Política

La frontera de Melilla se refuerza por el alto nivel de organización de los inmigrantes

Varios inmigrantes saltan la valla de Melilla el pasado lunes
Varios inmigrantes saltan la valla de Melilla el pasado lunes

La Guardia Civil ha reforzado la vigilancia del vallado de Melilla, en la frontera con Marruecos, después del último «salto», ocurrido en la madrugada del lunes, protagonizado por unos 250 inmigrantes subsaharianos, 150 de los cuales consiguieron entrar en la Ciudad Autónoma. Según han informado a LA RAZÓN fuentes conocedoras del asunto, no se trata de que las actuales dotaciones de la Benemérita no sean suficientes, como han acreditado en otras ocasiones, para evitar las entradas ilegales, sino que el lunes se detectó que actuaban con alto grado de organización y que se movían de una forma coordinada.

La cifra de subsaharianos escondidos en la zona marroquí de la frontera era ayer de unos 1.700, en especial en el Monte Gurugú. Dado que ha llovido de forma abundante en Melilla en las últimas horas, lo que dificulta los movimientos a pie por zonas boscosas o de tierra, no se cree que los inmigrantes vayan a intentar un salto en las próximas horas, aunque los expertos no descartan ninguna hipótesis.

Se cree que aprovechan el tiempo para preparar la estrategia de un próximo salto que, dado el «éxito» del ocurrido el pasado lunes, podría ser masivo. Los inmigrantes están envalentonados también por lo ocurrido en Ceuta el pasado día 6. Los intentos de desautorización que, desde diversos sectores políticos y sociales, se ha hecho de la labor de la Guardia Civil (se ha llegado a decir que «tirotearon» a inmigrantes) contribuyen a crear un ambiente de euforia entre los subsaharianos, en la creencia de que las Fuerzas de Seguridad no actuarán con la profesionalidad y, si fuera necesario, la firmeza, que requiere la defensa de la frontera española. Esta politización de unos hechos, muy similares por no decir idénticos a los ocurridos durante el Gobierno socialista, cuando se llegó a movilizar a la Legión, coinciden con lo que es una cierta novedad: el citado entrenamiento y preparación minuciosa de los saltos, lo que conlleva que tiene que haber individuos que en zona marroquí se ocupan de organizar a los subsaharianos. De confirmarse, se trataría de una auténtica estrategia de desestabilización.

Los sucesos de Ceuta y esta novedad de convertir en un movimiento organizado lo que era un cierto caos entre los que esperan a saltar la valla en Melilla, se ha convertido en una extraña y preocupante coincidencia, dado el número de individuos, que no superan, de momento, los tres mil, que intentan entrar a España por las fronteras de Ceuta y Melilla.

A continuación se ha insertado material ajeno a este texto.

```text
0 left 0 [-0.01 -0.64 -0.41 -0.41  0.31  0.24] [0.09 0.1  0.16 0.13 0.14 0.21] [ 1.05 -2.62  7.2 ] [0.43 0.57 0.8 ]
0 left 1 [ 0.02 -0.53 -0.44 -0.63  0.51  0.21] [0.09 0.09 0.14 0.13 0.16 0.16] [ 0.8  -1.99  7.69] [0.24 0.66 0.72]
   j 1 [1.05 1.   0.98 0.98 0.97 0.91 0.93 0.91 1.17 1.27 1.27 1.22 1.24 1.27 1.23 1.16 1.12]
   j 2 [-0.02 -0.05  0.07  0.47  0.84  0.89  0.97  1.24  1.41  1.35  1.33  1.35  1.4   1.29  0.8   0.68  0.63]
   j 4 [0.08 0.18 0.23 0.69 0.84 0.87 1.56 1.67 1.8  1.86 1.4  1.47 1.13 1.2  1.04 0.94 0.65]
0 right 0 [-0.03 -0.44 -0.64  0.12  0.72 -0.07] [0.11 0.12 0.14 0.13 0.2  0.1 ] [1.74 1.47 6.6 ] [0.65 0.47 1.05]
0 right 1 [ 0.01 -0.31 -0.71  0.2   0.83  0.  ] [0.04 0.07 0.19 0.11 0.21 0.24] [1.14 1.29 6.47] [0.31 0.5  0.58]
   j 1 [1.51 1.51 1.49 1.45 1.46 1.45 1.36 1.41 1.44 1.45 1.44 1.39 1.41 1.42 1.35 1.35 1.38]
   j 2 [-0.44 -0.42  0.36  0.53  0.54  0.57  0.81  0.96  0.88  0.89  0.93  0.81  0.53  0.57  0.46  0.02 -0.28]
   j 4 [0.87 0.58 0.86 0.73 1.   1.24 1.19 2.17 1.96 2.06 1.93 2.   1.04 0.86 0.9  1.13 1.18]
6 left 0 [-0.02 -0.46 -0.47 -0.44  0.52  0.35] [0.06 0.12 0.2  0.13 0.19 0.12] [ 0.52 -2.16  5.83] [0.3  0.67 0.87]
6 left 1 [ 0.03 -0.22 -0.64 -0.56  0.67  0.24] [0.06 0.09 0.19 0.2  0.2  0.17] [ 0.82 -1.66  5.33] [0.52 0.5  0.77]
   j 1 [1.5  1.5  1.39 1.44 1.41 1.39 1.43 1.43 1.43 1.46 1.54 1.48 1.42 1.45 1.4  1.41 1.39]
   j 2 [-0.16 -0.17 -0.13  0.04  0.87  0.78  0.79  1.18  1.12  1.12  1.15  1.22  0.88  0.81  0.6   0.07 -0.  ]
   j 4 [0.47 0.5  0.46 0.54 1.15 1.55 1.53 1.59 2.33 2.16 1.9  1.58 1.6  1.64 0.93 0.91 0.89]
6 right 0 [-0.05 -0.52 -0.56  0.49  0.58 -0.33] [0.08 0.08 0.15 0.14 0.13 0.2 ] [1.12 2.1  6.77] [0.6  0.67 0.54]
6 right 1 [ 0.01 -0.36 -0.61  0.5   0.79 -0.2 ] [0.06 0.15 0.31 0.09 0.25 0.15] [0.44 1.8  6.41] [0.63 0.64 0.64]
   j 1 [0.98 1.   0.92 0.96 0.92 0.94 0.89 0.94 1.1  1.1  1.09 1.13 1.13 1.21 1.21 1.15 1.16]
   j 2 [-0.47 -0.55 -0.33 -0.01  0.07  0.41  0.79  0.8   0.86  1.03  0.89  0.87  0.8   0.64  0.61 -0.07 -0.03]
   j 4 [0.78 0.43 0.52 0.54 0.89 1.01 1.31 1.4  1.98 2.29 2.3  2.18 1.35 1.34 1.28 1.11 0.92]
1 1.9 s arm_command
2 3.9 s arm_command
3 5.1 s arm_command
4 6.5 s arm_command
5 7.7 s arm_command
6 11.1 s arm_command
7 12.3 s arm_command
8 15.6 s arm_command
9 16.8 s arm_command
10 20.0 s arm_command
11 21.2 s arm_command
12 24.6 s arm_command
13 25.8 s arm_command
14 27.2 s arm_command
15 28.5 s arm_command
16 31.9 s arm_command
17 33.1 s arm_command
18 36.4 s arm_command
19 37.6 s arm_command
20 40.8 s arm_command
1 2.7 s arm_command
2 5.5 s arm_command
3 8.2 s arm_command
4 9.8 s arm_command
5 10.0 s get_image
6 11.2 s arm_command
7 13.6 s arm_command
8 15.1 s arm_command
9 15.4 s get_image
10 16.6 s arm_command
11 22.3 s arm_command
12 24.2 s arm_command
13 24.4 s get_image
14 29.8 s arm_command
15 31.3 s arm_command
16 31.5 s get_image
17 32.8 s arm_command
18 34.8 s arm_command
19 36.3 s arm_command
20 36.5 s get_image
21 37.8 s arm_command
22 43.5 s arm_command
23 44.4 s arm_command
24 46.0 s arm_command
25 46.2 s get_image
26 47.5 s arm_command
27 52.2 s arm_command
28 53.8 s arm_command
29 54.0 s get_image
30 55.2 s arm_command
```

El intento de aprovechamiento por parte de algunas fuerzas políticas de los hechos de Ceuta para atacar al Gobierno va a producir, ya lo está produciendo, un efecto llamada para miles de inmigrantes que van a pensar erróneamente que es el momento propicio para «romper» las fronteras y acceder a la UE a través de España. De no cortarse de raíz este ambiente que se ha generado entre los subsaharianos las consecuencias pueden ser muy preocupantes y, en algunos puntos, irreversibles.

Desde Ceuta y Melilla se ha pedido a los que tanto critican a la Guardia Civil que se acerquen a estas localidades y se informen sobre el terreno del problema, de la realidad de la actuación de la Guardia Civil, que combina la defensa de la frontera con las acciones humanitarias cuando es necesario y la necesidad de mantener una imagen de firmeza ante un problema que no es sólo de España, sino de toda la Unión Europea.